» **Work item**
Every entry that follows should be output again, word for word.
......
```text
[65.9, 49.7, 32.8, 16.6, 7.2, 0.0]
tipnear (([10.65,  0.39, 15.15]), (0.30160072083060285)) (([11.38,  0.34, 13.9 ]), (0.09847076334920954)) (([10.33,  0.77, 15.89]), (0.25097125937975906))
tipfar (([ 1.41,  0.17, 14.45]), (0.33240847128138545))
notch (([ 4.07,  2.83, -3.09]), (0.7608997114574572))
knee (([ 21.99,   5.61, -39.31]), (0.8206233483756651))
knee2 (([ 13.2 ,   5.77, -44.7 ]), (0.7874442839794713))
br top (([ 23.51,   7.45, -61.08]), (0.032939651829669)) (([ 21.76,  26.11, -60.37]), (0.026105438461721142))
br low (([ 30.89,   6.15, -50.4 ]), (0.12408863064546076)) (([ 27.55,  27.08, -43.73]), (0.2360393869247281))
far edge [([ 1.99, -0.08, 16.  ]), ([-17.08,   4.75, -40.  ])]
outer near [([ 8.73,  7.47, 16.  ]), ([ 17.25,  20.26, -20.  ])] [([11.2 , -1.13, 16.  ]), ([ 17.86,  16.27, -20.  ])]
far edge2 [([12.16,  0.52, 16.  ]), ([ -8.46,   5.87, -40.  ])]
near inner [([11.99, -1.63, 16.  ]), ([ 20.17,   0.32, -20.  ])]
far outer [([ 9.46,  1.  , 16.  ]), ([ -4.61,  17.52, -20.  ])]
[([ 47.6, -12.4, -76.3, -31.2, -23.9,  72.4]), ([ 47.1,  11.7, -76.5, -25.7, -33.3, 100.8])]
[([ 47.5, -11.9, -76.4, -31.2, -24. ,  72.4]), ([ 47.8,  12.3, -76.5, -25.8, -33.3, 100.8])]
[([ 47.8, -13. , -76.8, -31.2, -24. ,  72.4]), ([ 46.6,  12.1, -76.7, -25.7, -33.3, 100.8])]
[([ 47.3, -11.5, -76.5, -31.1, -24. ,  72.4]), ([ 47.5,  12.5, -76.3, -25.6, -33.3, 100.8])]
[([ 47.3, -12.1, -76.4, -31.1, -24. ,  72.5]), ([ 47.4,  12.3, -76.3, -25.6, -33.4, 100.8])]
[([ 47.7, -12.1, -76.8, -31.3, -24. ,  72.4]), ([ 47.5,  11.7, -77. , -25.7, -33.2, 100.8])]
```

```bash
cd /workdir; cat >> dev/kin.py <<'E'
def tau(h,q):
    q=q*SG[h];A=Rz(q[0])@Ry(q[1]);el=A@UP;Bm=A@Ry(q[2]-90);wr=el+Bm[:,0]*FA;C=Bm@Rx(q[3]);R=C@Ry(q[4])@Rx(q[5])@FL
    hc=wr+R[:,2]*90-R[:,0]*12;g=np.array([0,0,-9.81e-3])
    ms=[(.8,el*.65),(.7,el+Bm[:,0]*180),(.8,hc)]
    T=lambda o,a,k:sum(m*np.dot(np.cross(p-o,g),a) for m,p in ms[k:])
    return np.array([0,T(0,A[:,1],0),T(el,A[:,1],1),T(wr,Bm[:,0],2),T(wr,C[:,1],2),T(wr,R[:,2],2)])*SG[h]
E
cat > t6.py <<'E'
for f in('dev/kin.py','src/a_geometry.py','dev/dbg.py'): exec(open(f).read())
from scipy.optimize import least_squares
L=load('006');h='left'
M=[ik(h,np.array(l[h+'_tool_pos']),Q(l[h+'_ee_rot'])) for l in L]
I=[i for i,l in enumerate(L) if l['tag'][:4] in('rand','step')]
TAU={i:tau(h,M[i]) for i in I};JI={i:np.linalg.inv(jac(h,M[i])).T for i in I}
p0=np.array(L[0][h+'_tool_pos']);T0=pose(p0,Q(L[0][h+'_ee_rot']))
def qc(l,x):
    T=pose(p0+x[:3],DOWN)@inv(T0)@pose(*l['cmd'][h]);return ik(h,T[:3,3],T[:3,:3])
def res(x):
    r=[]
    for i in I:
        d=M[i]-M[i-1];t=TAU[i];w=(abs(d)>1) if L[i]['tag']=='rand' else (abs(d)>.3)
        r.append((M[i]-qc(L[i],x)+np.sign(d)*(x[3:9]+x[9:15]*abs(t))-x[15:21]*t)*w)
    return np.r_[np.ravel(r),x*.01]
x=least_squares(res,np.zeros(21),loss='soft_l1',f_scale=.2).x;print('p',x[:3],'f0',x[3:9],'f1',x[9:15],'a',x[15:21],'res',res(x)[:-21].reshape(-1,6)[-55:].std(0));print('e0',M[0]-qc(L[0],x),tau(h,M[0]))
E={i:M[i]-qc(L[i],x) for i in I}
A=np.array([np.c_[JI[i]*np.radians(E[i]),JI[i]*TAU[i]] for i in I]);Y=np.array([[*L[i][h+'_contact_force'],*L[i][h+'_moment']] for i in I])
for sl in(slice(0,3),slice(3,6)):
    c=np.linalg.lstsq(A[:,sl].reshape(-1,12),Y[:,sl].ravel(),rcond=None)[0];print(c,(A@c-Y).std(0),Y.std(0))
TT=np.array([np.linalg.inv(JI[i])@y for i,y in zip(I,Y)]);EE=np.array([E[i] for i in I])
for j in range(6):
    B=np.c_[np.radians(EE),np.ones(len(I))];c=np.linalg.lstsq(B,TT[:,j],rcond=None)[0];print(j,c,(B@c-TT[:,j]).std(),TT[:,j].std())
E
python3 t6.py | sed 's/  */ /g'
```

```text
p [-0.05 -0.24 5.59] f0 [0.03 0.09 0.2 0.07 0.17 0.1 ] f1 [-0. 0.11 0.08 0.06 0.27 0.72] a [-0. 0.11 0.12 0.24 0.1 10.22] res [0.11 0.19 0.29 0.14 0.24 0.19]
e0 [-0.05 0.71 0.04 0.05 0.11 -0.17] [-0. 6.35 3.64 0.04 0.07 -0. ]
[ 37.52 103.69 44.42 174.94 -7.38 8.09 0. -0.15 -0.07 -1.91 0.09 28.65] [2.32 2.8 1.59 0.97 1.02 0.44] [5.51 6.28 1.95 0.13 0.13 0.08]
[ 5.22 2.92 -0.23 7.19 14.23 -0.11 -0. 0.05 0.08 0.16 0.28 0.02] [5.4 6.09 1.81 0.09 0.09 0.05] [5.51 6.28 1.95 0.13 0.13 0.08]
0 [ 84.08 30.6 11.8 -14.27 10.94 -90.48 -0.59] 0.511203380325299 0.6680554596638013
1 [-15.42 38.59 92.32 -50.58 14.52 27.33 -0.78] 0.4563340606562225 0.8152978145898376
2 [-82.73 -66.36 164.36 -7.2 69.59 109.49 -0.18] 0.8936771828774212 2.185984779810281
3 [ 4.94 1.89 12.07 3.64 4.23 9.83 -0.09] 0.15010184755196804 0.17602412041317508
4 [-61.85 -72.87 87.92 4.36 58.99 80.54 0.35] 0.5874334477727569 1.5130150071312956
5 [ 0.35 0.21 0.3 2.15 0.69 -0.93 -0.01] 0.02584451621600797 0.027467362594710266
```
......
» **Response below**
```text
[65.9, 49.7, 32.8, 16.6, 7.2, 0.0]
tipnear (([10.65,  0.39, 15.15]), (0.30160072083060285)) (([11.38,  0.34, 13.9 ]), (0.09847076334920954)) (([10.33,  0.77, 15.89]), (0.25097125937975906))
tipfar (([ 1.41,  0.17, 14.45]), (0.33240847128138545))
notch (([ 4.07,  2.83, -3.09]), (0.7608997114574572))
knee (([ 21.99,   5.61, -39.31]), (0.8206233483756651))
knee2 (([ 13.2 ,   5.77, -44.7 ]), (0.7874442839794713))
br top (([ 23.51,   7.45, -61.08]), (0.032939651829669)) (([ 21.76,  26.11, -60.37]), (0.026105438461721142))
br low (([ 30.89,   6.15, -50.4 ]), (0.12408863064546076)) (([ 27.55,  27.08, -43.73]), (0.2360393869247281))
far edge [([ 1.99, -0.08, 16.  ]), ([-17.08,   4.75, -40.  ])]
outer near [([ 8.73,  7.47, 16.  ]), ([ 17.25,  20.26, -20.  ])] [([11.2 , -1.13, 16.  ]), ([ 17.86,  16.27, -20.  ])]
far edge2 [([12.16,  0.52, 16.  ]), ([ -8.46,   5.87, -40.  ])]
near inner [([11.99, -1.63, 16.  ]), ([ 20.17,   0.32, -20.  ])]
far outer [([ 9.46,  1.  , 16.  ]), ([ -4.61,  17.52, -20.  ])]
[([ 47.6, -12.4, -76.3, -31.2, -23.9,  72.4]), ([ 47.1,  11.7, -76.5, -25.7, -33.3, 100.8])]
[([ 47.5, -11.9, -76.4, -31.2, -24. ,  72.4]), ([ 47.8,  12.3, -76.5, -25.8, -33.3, 100.8])]
[([ 47.8, -13. , -76.8, -31.2, -24. ,  72.4]), ([ 46.6,  12.1, -76.7, -25.7, -33.3, 100.8])]
[([ 47.3, -11.5, -76.5, -31.1, -24. ,  72.4]), ([ 47.5,  12.5, -76.3, -25.6, -33.3, 100.8])]
[([ 47.3, -12.1, -76.4, -31.1, -24. ,  72.5]), ([ 47.4,  12.3, -76.3, -25.6, -33.4, 100.8])]
[([ 47.7, -12.1, -76.8, -31.3, -24. ,  72.4]), ([ 47.5,  11.7, -77. , -25.7, -33.2, 100.8])]
```

```bash
cd /workdir; cat >> dev/kin.py <<'E'
def tau(h,q):
    q=q*SG[h];A=Rz(q[0])@Ry(q[1]);el=A@UP;Bm=A@Ry(q[2]-90);wr=el+Bm[:,0]*FA;C=Bm@Rx(q[3]);R=C@Ry(q[4])@Rx(q[5])@FL
    hc=wr+R[:,2]*90-R[:,0]*12;g=np.array([0,0,-9.81e-3])
    ms=[(.8,el*.65),(.7,el+Bm[:,0]*180),(.8,hc)]
    T=lambda o,a,k:sum(m*np.dot(np.cross(p-o,g),a) for m,p in ms[k:])
    return np.array([0,T(0,A[:,1],0),T(el,A[:,1],1),T(wr,Bm[:,0],2),T(wr,C[:,1],2),T(wr,R[:,2],2)])*SG[h]
E
cat > t6.py <<'E'
for f in('dev/kin.py','src/a_geometry.py','dev/dbg.py'): exec(open(f).read())
from scipy.optimize import least_squares
L=load('006');h='left'
M=[ik(h,np.array(l[h+'_tool_pos']),Q(l[h+'_ee_rot'])) for l in L]
I=[i for i,l in enumerate(L) if l['tag'][:4] in('rand','step')]
TAU={i:tau(h,M[i]) for i in I};JI={i:np.linalg.inv(jac(h,M[i])).T for i in I}
p0=np.array(L[0][h+'_tool_pos']);T0=pose(p0,Q(L[0][h+'_ee_rot']))
def qc(l,x):
    T=pose(p0+x[:3],DOWN)@inv(T0)@pose(*l['cmd'][h]);return ik(h,T[:3,3],T[:3,:3])
def res(x):
    r=[]
    for i in I:
        d=M[i]-M[i-1];t=TAU[i];w=(abs(d)>1) if L[i]['tag']=='rand' else (abs(d)>.3)
        r.append((M[i]-qc(L[i],x)+np.sign(d)*(x[3:9]+x[9:15]*abs(t))-x[15:21]*t)*w)
    return np.r_[np.ravel(r),x*.01]
x=least_squares(res,np.zeros(21),loss='soft_l1',f_scale=.2).x;print('p',x[:3],'f0',x[3:9],'f1',x[9:15],'a',x[15:21],'res',res(x)[:-21].reshape(-1,6)[-55:].std(0));print('e0',M[0]-qc(L[0],x),tau(h,M[0]))
E={i:M[i]-qc(L[i],x) for i in I}
A=np.array([np.c_[JI[i]*np.radians(E[i]),JI[i]*TAU[i]] for i in I]);Y=np.array([[*L[i][h+'_contact_force'],*L[i][h+'_moment']] for i in I])
for sl in(slice(0,3),slice(3,6)):
    c=np.linalg.lstsq(A[:,sl].reshape(-1,12),Y[:,sl].ravel(),rcond=None)[0];print(c,(A@c-Y).std(0),Y.std(0))
TT=np.array([np.linalg.inv(JI[i])@y for i,y in zip(I,Y)]);EE=np.array([E[i] for i in I])
for j in range(6):
    B=np.c_[np.radians(EE),np.ones(len(I))];c=np.linalg.lstsq(B,TT[:,j],rcond=None)[0];print(j,c,(B@c-TT[:,j]).std(),TT[:,j].std())
E
python3 t6.py | sed 's/  */ /g'
```

```text
p [-0.05 -0.24 5.59] f0 [0.03 0.09 0.2 0.07 0.17 0.1 ] f1 [-0. 0.11 0.08 0.06 0.27 0.72] a [-0. 0.11 0.12 0.24 0.1 10.22] res [0.11 0.19 0.29 0.14 0.24 0.19]
e0 [-0.05 0.71 0.04 0.05 0.11 -0.17] [-0. 6.35 3.64 0.04 0.07 -0. ]
[ 37.52 103.69 44.42 174.94 -7.38 8.09 0. -0.15 -0.07 -1.91 0.09 28.65] [2.32 2.8 1.59 0.97 1.02 0.44] [5.51 6.28 1.95 0.13 0.13 0.08]
[ 5.22 2.92 -0.23 7.19 14.23 -0.11 -0. 0.05 0.08 0.16 0.28 0.02] [5.4 6.09 1.81 0.09 0.09 0.05] [5.51 6.28 1.95 0.13 0.13 0.08]
0 [ 84.08 30.6 11.8 -14.27 10.94 -90.48 -0.59] 0.511203380325299 0.6680554596638013
1 [-15.42 38.59 92.32 -50.58 14.52 27.33 -0.78] 0.4563340606562225 0.8152978145898376
2 [-82.73 -66.36 164.36 -7.2 69.59 109.49 -0.18] 0.8936771828774212 2.185984779810281
3 [ 4.94 1.89 12.07 3.64 4.23 9.83 -0.09] 0.15010184755196804 0.17602412041317508
4 [-61.85 -72.87 87.92 4.36 58.99 80.54 0.35] 0.5874334477727569 1.5130150071312956
5 [ 0.35 0.21 0.3 2.15 0.69 -0.93 -0.01] 0.02584451621600797 0.027467362594710266
```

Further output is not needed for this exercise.